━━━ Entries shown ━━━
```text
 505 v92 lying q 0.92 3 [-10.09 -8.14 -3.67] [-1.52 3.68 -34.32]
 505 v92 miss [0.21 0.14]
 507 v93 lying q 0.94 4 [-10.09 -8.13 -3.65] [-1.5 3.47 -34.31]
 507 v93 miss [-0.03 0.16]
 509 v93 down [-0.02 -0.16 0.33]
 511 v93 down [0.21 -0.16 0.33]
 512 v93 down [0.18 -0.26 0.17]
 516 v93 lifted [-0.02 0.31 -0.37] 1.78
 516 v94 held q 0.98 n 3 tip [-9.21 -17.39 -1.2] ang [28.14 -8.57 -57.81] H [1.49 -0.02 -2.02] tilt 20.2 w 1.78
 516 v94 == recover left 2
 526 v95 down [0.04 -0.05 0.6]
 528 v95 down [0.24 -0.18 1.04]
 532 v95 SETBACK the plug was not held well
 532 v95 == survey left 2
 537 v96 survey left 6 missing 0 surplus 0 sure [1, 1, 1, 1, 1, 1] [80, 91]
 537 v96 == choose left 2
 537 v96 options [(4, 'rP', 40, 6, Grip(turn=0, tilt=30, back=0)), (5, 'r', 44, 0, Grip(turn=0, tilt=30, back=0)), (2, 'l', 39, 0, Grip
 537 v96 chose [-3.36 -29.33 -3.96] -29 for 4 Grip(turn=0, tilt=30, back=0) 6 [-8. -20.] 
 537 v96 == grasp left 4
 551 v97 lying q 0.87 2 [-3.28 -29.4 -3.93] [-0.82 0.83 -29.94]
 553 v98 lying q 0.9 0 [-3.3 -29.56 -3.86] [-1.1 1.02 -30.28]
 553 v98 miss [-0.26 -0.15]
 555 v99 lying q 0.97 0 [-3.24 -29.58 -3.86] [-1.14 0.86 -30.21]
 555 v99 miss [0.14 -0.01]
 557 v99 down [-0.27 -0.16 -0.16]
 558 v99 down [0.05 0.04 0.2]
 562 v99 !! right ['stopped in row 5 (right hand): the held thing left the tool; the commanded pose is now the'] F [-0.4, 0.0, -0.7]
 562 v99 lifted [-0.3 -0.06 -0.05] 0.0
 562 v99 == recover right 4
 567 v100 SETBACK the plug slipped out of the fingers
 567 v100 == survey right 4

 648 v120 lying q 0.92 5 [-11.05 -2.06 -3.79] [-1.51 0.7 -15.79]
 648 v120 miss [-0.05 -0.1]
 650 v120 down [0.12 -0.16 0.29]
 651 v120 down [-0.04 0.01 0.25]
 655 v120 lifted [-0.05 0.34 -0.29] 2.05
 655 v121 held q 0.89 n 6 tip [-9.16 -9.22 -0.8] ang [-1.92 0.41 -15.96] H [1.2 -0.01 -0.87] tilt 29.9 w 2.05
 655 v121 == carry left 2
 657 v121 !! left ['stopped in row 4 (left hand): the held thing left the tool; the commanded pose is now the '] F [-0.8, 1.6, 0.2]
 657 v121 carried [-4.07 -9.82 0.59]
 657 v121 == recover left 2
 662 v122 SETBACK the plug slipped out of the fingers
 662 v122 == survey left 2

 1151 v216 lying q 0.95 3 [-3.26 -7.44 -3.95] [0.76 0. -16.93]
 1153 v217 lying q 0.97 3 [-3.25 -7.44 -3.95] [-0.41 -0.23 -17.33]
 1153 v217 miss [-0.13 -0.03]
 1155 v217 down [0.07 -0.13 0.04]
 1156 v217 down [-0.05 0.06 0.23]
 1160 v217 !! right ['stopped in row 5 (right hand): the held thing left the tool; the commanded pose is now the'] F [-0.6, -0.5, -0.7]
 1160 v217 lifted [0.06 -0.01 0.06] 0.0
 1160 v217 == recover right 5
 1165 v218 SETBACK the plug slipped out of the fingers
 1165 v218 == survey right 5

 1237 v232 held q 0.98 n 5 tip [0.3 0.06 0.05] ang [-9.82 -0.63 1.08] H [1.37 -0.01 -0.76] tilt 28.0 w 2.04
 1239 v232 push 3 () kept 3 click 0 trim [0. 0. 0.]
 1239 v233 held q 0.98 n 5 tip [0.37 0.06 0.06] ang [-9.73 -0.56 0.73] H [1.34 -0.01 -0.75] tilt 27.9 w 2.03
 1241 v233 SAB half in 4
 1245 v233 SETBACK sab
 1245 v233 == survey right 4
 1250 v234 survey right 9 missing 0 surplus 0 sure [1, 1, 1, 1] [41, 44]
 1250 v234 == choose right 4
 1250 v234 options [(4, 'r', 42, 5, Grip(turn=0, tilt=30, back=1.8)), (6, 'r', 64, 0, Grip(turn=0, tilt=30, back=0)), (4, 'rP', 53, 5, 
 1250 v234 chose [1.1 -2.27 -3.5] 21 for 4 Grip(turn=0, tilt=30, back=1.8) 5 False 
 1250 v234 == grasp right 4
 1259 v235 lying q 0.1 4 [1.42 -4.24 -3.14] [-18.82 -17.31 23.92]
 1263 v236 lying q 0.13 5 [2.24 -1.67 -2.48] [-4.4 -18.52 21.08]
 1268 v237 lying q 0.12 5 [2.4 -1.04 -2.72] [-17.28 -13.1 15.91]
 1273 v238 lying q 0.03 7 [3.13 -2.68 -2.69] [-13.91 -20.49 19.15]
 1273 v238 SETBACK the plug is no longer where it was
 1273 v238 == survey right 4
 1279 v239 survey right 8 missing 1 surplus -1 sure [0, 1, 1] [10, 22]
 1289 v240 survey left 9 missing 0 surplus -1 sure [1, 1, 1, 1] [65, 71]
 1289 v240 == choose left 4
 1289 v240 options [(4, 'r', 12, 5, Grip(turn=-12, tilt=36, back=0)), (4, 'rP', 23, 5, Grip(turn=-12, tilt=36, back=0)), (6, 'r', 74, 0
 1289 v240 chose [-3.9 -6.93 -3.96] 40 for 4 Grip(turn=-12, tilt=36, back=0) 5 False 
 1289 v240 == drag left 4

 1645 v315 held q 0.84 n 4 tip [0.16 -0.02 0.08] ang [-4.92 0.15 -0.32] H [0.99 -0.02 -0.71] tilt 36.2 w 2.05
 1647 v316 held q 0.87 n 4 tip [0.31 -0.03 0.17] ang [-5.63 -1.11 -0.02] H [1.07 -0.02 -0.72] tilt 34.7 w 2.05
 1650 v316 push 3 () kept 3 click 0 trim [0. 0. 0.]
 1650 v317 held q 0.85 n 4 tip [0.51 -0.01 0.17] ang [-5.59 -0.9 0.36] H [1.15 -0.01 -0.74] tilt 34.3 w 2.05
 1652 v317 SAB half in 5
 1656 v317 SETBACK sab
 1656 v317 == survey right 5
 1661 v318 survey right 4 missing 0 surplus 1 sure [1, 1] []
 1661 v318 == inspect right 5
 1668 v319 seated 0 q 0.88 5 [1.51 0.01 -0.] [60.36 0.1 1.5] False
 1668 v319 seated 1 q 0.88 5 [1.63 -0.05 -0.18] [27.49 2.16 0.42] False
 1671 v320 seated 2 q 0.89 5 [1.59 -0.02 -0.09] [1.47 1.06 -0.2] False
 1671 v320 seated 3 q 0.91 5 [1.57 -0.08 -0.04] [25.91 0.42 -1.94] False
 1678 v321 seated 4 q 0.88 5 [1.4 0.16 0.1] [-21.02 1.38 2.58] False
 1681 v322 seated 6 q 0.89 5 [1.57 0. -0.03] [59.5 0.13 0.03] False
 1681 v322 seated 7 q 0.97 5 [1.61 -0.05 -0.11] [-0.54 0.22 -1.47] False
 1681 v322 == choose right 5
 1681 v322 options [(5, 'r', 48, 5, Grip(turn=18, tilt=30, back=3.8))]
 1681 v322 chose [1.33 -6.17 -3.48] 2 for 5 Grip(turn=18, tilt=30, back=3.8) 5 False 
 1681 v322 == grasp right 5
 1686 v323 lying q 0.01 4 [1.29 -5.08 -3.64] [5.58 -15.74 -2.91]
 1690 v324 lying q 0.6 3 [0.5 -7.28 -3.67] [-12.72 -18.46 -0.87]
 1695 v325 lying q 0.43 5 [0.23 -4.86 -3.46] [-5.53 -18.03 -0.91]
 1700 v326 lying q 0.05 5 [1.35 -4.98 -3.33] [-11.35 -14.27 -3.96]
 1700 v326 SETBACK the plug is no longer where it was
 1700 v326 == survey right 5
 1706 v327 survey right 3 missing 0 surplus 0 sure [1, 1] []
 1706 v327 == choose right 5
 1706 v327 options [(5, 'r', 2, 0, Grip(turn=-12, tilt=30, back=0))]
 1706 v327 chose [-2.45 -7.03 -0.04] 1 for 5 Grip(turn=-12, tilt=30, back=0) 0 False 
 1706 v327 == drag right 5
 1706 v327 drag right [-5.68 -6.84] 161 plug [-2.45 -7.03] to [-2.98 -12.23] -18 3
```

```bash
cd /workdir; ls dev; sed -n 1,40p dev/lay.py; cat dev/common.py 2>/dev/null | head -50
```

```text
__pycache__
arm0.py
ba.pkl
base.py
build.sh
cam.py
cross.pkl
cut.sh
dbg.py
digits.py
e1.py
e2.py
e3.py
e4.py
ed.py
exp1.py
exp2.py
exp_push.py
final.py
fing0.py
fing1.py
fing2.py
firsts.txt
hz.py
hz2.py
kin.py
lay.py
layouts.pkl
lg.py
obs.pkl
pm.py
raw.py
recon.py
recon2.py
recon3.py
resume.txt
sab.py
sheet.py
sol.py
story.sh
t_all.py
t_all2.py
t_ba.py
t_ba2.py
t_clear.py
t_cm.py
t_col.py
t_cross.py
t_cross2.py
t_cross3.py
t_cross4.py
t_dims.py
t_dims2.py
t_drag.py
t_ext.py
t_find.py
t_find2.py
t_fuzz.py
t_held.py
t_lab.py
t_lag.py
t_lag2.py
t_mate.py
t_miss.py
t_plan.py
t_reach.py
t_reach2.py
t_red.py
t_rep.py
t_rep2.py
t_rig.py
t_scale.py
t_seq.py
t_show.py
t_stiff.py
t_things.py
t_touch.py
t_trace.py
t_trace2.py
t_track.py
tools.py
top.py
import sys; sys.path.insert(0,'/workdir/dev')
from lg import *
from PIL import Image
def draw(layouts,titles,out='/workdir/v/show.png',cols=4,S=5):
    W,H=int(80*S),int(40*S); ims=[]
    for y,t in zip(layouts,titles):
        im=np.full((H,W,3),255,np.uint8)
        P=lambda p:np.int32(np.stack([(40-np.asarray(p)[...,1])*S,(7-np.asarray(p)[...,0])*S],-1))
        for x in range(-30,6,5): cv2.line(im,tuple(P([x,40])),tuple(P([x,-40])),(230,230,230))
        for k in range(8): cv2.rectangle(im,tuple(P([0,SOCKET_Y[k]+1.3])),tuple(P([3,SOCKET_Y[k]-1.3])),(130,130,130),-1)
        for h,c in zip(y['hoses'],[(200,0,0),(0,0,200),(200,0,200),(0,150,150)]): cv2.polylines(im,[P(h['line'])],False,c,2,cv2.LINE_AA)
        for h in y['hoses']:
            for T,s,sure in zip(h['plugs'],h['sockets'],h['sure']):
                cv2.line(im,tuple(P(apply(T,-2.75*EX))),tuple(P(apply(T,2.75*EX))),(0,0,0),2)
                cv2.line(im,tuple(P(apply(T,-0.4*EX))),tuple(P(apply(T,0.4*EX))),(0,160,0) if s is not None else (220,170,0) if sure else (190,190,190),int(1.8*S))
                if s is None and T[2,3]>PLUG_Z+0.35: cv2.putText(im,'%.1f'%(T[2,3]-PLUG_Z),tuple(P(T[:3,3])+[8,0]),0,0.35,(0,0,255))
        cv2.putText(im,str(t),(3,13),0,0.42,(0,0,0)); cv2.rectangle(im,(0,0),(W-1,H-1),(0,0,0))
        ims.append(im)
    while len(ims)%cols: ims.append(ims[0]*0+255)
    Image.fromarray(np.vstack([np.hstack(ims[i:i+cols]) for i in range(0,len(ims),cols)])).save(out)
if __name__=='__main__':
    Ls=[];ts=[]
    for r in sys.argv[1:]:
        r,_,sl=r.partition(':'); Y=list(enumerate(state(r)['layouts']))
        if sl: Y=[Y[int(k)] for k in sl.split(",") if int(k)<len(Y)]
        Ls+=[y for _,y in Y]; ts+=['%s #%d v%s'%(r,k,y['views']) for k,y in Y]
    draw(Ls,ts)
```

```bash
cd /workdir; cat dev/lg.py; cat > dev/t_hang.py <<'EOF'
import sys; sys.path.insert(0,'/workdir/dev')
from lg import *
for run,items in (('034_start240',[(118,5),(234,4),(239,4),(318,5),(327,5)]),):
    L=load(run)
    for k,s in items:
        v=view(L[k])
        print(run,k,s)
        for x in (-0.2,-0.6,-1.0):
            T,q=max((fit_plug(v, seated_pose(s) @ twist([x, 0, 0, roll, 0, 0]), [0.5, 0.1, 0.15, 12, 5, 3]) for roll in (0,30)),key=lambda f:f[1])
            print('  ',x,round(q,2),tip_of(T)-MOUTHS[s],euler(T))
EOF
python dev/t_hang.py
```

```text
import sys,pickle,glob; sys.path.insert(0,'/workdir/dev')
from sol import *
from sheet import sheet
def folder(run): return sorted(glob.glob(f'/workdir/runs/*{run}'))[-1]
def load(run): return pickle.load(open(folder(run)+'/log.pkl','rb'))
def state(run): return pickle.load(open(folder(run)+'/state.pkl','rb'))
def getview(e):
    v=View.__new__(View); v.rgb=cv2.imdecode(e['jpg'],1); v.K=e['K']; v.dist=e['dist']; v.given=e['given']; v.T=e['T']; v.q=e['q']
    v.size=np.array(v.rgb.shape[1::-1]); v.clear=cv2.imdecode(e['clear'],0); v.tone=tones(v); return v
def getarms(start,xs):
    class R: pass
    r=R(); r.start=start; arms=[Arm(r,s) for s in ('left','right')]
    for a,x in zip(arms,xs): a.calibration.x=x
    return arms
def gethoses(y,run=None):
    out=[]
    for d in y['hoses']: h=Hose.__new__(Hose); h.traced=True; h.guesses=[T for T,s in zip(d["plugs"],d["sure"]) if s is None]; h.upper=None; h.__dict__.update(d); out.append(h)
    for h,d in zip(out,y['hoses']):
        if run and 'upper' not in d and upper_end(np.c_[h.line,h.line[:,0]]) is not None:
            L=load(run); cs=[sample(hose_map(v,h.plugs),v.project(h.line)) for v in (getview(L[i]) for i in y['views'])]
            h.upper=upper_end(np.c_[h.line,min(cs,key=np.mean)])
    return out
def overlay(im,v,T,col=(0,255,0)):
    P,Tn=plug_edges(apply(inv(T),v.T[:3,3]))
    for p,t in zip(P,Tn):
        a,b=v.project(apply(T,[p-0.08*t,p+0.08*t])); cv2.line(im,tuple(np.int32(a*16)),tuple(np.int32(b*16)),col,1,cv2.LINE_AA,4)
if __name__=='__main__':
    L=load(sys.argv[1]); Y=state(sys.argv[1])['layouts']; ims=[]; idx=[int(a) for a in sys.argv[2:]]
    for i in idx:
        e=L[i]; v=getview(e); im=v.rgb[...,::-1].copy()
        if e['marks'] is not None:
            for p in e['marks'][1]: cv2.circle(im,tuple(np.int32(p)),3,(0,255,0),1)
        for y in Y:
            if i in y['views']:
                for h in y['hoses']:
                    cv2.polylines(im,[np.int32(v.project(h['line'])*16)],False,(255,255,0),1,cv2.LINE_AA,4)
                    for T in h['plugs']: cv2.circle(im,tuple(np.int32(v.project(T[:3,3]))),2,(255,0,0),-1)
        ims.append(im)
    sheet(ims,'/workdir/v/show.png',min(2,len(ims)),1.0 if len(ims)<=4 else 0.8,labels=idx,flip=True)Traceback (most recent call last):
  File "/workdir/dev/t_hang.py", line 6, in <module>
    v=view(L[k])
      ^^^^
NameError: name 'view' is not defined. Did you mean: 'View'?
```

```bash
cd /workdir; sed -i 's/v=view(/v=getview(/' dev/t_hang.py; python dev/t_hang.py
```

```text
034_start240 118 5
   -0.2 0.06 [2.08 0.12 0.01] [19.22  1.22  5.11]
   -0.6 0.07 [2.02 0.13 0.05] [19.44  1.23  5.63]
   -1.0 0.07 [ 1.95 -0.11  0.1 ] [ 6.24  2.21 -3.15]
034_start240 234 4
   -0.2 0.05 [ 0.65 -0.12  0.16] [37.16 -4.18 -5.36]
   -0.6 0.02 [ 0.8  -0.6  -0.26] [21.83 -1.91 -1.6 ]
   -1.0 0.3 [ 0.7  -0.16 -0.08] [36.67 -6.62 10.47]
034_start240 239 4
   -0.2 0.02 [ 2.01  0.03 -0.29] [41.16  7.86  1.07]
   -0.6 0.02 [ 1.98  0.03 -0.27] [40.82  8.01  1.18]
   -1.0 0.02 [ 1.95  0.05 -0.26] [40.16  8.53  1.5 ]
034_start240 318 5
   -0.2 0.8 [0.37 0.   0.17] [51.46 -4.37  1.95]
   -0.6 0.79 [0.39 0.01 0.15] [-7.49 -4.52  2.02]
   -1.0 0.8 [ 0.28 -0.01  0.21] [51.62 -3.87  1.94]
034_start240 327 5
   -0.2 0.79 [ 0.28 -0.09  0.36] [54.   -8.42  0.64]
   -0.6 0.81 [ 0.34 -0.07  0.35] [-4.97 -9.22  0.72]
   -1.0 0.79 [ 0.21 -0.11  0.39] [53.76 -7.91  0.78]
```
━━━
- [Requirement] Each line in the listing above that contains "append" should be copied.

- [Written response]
        ims.append(im)
    while len(ims)%cols: ims.append(ims[0]*0+255)
    for d in y['hoses']: h=Hose.__new__(Hose); h.traced=True; h.guesses=[T for T,s in zip(d["plugs"],d["sure"]) if s is None]; h.upper=None; h.__dict__.update(d); out.append(h)
        ims.append(im)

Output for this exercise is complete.